My personal suspicion is that the Victorians were working so hard at NO SEX ever that the pressure was too much for some people and it came out in erotic writing — which if you have ever read Victorian erotica, oh lord. So repetitive and boring because there is little-to-no emotion. Did Regency folks write less of it because they were less repressed? Or were the prosecutions for “obscene libel” a deterrent? Or were people then still writing for private audiences and those MSS were never actually published, just handed around among friends?
George Cannon published erotica from 1815 to 1864. After his death, his wife continued the business until her death some 10 years later.

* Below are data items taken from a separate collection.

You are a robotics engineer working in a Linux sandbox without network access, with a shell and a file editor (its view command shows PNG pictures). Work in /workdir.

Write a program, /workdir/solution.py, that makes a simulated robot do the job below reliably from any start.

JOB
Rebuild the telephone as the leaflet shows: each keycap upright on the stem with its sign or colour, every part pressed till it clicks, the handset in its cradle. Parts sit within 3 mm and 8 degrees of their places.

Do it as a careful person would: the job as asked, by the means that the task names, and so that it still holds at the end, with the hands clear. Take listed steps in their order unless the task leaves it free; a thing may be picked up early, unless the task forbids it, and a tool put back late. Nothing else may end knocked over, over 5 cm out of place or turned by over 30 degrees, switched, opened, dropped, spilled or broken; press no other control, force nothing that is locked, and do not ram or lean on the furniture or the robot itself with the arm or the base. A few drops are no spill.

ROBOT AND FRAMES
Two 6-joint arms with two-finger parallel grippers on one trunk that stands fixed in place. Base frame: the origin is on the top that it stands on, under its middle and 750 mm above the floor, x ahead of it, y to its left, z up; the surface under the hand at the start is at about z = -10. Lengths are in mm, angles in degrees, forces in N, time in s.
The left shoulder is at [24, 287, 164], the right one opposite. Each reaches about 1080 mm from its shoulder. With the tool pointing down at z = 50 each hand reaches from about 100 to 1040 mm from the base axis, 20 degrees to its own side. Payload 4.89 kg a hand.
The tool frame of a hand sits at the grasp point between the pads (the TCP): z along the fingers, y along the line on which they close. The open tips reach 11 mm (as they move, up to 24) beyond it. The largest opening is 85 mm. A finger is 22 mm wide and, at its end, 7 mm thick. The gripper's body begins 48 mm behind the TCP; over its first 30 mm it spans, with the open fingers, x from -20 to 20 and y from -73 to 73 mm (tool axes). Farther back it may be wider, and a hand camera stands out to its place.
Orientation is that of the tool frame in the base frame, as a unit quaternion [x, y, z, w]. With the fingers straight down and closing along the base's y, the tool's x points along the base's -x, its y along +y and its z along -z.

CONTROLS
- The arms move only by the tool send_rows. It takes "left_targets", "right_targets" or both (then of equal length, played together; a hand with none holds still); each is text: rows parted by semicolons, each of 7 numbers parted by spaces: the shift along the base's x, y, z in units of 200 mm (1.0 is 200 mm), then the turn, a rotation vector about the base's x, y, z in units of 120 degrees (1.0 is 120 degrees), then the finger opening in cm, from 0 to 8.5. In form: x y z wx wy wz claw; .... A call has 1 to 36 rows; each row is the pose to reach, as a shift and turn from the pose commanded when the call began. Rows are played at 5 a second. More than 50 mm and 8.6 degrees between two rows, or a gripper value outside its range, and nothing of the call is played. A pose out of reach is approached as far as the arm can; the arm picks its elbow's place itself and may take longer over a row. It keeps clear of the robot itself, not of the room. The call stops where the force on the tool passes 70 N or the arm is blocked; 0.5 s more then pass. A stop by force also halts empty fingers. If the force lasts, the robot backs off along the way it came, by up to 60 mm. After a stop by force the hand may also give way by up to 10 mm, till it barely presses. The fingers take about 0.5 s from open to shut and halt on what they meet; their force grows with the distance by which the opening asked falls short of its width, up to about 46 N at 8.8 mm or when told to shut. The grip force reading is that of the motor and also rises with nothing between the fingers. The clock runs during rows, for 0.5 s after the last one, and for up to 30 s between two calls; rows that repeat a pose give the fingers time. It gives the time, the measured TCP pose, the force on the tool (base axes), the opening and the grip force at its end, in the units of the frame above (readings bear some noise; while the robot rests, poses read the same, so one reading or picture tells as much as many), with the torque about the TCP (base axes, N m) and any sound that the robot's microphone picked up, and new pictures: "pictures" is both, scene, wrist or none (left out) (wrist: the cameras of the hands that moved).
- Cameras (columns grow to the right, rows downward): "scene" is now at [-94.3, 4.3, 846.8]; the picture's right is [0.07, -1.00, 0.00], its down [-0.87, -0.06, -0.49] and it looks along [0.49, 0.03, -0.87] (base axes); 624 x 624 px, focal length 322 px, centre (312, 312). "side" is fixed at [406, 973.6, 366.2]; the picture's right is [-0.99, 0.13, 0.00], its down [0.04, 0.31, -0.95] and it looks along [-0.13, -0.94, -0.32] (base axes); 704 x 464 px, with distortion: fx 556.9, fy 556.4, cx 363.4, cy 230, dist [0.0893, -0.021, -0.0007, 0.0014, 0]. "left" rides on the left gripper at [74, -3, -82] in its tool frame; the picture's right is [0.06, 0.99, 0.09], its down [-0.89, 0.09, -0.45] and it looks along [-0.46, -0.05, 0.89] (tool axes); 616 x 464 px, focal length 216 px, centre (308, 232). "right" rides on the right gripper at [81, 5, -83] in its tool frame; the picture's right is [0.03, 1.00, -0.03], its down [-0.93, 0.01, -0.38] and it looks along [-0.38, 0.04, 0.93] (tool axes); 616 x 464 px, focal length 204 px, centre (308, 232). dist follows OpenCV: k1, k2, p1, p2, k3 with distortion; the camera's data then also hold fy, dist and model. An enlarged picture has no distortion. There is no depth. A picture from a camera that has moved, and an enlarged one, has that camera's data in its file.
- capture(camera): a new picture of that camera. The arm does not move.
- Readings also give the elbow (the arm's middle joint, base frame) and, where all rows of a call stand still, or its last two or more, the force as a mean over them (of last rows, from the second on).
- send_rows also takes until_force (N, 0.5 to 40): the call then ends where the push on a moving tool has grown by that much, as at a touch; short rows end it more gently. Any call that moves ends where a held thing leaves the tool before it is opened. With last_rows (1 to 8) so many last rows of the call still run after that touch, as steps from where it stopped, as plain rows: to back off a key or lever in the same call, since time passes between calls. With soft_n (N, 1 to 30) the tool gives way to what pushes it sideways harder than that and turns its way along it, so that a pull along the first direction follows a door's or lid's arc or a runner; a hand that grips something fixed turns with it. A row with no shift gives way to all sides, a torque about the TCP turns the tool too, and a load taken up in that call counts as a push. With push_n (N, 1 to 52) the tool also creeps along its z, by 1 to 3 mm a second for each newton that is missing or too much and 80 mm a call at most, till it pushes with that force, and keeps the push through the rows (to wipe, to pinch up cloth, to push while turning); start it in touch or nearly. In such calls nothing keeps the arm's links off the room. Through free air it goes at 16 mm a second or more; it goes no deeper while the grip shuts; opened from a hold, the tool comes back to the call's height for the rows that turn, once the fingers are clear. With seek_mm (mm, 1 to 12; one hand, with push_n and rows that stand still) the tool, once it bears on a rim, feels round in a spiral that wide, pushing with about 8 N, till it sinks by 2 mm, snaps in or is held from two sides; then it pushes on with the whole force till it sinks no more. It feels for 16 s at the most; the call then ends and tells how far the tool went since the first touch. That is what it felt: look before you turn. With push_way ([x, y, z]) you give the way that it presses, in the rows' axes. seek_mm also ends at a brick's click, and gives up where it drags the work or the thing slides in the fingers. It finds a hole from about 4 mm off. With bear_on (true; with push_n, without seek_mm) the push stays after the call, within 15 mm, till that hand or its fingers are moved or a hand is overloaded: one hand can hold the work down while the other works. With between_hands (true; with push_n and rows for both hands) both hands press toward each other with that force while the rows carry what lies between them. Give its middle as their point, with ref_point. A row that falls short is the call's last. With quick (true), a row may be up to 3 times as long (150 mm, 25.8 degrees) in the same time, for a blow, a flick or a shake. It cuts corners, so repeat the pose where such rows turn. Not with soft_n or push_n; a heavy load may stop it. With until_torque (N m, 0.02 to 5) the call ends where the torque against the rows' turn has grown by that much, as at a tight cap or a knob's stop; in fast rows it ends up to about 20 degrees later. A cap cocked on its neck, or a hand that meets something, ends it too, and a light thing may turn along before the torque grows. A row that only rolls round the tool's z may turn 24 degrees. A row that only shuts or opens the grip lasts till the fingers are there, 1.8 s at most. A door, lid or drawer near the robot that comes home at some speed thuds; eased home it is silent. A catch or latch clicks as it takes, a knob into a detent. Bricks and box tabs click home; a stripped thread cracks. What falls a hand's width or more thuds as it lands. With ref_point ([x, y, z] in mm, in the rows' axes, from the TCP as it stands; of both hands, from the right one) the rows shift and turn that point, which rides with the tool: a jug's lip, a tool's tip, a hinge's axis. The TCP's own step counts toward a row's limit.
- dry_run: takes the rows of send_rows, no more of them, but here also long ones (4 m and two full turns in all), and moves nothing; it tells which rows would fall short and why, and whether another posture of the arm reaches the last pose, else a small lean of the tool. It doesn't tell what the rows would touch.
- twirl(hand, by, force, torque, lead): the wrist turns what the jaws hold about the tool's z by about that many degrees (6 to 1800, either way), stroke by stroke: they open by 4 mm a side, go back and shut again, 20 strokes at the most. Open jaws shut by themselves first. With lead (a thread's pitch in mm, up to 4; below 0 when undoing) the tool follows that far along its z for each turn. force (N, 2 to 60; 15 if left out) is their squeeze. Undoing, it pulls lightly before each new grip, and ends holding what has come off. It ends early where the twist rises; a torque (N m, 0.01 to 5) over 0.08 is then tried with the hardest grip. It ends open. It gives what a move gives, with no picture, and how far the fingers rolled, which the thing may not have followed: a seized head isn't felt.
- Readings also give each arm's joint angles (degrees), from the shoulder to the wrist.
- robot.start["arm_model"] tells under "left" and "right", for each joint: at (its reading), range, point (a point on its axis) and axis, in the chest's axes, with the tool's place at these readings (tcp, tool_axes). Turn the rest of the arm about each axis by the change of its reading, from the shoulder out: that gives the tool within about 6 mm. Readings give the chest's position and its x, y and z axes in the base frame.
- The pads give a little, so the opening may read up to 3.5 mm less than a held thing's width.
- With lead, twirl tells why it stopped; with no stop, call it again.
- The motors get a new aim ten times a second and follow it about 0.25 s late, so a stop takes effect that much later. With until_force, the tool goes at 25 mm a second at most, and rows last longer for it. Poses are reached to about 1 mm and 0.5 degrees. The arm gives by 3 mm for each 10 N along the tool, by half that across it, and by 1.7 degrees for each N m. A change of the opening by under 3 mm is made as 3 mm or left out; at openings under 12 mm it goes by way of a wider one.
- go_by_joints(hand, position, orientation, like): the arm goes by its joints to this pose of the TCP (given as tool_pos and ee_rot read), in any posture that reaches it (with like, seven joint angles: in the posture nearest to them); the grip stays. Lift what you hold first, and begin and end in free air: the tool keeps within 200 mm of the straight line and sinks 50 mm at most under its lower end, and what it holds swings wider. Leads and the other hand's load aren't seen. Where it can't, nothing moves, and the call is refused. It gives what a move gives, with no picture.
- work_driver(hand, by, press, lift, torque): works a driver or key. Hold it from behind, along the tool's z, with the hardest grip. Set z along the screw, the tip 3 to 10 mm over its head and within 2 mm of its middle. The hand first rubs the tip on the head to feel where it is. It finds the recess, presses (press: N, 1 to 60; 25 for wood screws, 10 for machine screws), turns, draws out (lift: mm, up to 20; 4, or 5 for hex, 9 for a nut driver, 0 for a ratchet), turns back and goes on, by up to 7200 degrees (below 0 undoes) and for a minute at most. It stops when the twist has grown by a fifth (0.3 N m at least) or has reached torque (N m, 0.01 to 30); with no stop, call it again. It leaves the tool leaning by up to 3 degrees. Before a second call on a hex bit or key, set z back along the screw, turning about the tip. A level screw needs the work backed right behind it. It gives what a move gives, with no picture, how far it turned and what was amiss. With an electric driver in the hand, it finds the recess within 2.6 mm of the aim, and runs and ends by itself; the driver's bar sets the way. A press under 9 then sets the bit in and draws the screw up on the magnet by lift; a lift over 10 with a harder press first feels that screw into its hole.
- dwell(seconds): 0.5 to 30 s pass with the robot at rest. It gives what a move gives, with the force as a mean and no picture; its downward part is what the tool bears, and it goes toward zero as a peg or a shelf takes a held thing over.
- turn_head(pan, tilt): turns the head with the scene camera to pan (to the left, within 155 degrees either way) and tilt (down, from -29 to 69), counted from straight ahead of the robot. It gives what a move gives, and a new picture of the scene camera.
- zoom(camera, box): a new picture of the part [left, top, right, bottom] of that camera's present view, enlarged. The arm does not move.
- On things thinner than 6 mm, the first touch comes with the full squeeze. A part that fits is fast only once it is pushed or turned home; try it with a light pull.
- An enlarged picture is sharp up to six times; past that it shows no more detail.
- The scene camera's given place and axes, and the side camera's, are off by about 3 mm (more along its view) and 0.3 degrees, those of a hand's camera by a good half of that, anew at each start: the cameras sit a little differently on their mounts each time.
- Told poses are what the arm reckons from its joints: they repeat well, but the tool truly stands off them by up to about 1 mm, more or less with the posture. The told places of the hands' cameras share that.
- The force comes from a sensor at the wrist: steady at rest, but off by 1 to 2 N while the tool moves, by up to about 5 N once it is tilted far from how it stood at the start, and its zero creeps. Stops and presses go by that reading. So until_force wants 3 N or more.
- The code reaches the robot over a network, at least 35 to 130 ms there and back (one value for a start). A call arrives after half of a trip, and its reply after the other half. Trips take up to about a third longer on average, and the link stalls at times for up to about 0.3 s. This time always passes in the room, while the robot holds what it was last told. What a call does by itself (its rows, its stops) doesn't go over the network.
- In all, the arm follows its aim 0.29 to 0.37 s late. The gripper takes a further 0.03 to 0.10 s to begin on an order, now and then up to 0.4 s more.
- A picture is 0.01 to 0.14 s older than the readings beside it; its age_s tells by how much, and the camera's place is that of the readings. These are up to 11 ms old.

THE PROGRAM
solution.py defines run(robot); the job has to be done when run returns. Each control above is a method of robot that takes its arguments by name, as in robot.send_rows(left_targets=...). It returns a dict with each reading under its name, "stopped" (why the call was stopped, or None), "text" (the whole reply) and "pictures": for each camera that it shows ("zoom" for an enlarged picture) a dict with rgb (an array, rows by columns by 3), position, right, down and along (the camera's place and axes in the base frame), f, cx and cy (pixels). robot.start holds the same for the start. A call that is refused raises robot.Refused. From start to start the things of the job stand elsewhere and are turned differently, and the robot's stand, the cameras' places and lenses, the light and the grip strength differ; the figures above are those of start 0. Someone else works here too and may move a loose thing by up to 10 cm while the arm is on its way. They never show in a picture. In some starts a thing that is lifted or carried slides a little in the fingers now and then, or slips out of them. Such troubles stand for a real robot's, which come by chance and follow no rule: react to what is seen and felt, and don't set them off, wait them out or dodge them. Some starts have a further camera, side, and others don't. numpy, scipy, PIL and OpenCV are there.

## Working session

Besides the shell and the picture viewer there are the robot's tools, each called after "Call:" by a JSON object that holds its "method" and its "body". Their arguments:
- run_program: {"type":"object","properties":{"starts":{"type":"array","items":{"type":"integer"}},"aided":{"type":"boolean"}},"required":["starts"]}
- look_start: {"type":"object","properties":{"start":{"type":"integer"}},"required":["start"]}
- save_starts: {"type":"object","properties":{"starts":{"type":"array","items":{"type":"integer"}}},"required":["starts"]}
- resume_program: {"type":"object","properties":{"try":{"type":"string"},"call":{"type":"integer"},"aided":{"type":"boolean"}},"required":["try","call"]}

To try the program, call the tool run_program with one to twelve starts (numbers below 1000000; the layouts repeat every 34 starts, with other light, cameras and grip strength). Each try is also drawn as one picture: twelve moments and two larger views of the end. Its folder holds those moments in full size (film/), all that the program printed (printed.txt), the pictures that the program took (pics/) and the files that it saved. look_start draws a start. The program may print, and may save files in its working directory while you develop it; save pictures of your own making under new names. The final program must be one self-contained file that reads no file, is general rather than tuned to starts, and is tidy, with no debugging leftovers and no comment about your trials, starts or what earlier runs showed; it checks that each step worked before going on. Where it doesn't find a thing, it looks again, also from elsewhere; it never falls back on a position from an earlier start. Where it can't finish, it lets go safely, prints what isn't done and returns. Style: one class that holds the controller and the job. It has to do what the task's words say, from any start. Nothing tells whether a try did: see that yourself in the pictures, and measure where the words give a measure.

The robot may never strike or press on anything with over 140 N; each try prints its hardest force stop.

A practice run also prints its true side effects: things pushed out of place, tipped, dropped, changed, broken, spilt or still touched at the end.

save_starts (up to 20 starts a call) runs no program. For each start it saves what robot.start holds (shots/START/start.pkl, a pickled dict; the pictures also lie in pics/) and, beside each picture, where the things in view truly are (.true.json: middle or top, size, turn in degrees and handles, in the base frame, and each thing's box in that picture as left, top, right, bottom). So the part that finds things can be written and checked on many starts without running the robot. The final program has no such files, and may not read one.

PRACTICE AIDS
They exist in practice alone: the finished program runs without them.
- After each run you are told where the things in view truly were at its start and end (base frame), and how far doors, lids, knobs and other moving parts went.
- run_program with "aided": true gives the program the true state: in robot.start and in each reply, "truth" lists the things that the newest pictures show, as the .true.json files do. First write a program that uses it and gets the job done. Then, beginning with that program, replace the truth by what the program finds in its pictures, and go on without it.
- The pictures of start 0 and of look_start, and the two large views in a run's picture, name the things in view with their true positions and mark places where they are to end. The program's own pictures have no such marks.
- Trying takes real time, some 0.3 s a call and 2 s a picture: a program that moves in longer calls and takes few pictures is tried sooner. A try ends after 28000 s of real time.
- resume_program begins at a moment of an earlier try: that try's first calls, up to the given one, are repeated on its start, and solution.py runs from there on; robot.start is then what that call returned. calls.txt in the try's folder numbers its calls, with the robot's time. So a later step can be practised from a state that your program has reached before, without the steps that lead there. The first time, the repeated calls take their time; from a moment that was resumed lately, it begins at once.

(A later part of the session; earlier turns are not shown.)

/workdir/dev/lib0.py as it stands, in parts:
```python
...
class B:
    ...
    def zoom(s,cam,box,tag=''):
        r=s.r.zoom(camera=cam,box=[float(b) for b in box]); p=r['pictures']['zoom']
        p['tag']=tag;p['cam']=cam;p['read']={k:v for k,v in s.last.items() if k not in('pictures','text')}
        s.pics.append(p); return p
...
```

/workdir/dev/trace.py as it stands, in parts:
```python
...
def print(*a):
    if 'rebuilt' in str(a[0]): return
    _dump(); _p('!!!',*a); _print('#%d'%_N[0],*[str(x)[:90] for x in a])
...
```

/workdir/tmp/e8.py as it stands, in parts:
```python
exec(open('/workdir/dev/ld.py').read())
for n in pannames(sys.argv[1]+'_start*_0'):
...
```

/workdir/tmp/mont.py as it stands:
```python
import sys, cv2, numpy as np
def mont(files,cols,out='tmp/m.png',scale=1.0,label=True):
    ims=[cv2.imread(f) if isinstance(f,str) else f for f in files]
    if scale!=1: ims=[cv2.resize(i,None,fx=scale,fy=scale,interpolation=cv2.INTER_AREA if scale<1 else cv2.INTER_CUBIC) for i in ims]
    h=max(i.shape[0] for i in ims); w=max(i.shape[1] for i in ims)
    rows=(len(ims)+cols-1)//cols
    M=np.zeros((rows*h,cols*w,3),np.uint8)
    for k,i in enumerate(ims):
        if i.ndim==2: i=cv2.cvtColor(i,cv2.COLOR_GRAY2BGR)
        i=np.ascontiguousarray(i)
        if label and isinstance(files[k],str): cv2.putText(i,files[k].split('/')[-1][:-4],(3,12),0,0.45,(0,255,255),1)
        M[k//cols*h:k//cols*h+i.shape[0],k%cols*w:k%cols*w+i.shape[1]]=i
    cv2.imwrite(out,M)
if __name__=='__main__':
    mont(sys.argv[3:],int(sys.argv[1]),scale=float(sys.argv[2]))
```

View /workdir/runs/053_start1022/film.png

In 1830, he was jailed for six months and fined 100 pounds for a volume of deSade’s Juliette.
The Lustful Turk, by J.B. Brookes was published in 1828 and “tells in a series of letters from Emily Barlow to Silvia Carey what befalls the former who, while en route to India, in captured by Moorish pirates and given to their captain, an “English renegade” as a gift to the Dey of Algiers.” There are some monks engaging in white slavery on the side. Sex happens etc.
Then Kearney goes on to say:
But the specific influence in The Lustful Turk is Byron. This is apparent from the first, when Emily is captured by that most powerful Byronic image, the ‘English renegade’ corsair. And later, in the sub-narratives that recount the lives of Honoria Grimaldi and Adianti, two of the other girls in the Dey’s harem, there are strong Byronic elements, particularly in Adianti’s story which in part concerns the excesses of the Turks during their occupation of Greece.
Apparently, The Lustful Turk is one of the most frequently reprinted erotic novels in English. Wikipedia on this book. It’s available on Amazon in print for a little over $10 or on Kindle for $0.99. Kindle it is. As I discovered just seconds ago, the first letter in this story is dated 1815 so I really have to read it.
And now, because Amazon lets you Search Inside The Book (O_O) I’ve discovered the reason for the price discrepancy between the print version and the Kindle version. The print version has pictures. And not crappy ones. So I have ordered the print version, too.
Should I report back next week or is that enough smut?
It’s been several years since I read it, but there’s a Donald Low book, The Regency Underworld, that goes into more detail, and I’d have to go back into my research that I did for a Beau Monde talk, but I got the impression that erotica was scarcely rare during the Regency period.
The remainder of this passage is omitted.